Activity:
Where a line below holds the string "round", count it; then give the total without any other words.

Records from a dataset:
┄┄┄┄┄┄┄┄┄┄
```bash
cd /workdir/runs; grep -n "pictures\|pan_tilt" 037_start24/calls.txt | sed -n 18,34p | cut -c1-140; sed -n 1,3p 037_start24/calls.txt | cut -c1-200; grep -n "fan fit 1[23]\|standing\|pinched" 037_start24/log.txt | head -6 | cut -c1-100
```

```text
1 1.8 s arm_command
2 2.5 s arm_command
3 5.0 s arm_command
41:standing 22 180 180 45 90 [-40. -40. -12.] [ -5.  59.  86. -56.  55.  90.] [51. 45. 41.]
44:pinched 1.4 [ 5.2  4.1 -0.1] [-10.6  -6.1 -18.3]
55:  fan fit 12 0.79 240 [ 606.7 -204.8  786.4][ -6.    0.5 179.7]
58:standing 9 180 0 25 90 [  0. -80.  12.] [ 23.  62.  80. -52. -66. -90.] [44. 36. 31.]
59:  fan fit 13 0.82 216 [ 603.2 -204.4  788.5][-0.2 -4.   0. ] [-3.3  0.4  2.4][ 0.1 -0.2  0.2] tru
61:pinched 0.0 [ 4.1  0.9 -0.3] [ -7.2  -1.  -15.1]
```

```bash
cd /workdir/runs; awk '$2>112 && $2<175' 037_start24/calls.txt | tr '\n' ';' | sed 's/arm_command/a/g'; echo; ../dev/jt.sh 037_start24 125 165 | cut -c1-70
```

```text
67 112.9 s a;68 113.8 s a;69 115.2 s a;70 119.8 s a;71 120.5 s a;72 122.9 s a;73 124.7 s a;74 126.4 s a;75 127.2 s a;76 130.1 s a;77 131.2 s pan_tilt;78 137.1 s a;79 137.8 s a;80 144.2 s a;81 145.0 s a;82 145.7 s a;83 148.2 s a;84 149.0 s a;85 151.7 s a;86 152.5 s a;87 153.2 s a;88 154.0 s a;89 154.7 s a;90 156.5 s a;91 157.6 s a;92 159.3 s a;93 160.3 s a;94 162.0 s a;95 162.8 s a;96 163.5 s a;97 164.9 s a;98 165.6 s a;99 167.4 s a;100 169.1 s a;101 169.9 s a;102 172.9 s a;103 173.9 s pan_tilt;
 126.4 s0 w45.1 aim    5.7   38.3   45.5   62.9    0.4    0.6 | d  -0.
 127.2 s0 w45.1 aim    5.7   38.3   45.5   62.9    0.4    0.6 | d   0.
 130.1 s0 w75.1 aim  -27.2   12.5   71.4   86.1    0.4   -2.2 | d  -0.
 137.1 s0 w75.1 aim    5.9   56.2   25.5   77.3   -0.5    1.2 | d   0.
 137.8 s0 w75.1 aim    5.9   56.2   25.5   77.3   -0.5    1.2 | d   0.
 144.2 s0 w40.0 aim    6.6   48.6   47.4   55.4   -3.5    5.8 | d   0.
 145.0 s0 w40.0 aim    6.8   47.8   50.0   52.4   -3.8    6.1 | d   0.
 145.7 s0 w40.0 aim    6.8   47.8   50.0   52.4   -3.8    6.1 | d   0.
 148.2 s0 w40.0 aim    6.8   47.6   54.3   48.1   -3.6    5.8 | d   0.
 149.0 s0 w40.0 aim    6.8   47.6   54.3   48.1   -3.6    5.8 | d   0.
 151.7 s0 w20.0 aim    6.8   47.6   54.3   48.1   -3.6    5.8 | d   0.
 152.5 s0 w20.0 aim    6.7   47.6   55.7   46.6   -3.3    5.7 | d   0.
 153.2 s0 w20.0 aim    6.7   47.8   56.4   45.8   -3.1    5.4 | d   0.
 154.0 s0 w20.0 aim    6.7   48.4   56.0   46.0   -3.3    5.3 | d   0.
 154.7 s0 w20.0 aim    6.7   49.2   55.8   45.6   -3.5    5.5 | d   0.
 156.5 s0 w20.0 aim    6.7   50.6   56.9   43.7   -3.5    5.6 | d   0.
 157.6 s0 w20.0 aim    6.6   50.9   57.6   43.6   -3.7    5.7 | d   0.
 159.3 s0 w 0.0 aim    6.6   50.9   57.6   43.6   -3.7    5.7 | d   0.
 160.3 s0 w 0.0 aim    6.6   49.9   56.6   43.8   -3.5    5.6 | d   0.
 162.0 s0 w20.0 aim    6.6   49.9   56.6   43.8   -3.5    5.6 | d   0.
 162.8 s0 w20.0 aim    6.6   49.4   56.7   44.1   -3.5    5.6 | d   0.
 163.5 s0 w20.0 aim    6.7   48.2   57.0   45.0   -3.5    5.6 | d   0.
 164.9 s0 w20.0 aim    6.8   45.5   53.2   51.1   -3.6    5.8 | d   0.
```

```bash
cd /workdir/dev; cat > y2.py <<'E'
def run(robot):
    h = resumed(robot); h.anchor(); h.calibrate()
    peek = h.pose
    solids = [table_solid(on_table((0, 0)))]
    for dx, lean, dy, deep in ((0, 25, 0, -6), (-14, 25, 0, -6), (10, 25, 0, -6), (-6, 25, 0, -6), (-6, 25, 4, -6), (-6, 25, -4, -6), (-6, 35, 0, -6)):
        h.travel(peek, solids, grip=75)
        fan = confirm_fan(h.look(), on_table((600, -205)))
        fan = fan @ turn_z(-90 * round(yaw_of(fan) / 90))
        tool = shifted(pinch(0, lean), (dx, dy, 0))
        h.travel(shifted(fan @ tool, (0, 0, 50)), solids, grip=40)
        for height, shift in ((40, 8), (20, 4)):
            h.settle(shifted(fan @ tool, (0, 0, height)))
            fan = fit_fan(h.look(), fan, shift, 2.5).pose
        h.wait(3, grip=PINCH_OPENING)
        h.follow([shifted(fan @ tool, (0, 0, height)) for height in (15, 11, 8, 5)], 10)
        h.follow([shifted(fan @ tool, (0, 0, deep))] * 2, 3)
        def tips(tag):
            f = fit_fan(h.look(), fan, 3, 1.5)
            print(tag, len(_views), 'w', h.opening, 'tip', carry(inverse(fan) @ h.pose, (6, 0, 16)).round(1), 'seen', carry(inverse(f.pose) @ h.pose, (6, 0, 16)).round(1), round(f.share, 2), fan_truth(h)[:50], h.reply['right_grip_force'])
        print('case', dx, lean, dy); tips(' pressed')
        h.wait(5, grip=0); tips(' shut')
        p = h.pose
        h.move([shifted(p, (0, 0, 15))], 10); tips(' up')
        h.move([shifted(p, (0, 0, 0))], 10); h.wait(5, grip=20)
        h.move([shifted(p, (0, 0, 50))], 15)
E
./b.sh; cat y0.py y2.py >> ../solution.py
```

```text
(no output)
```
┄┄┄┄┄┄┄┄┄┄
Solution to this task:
2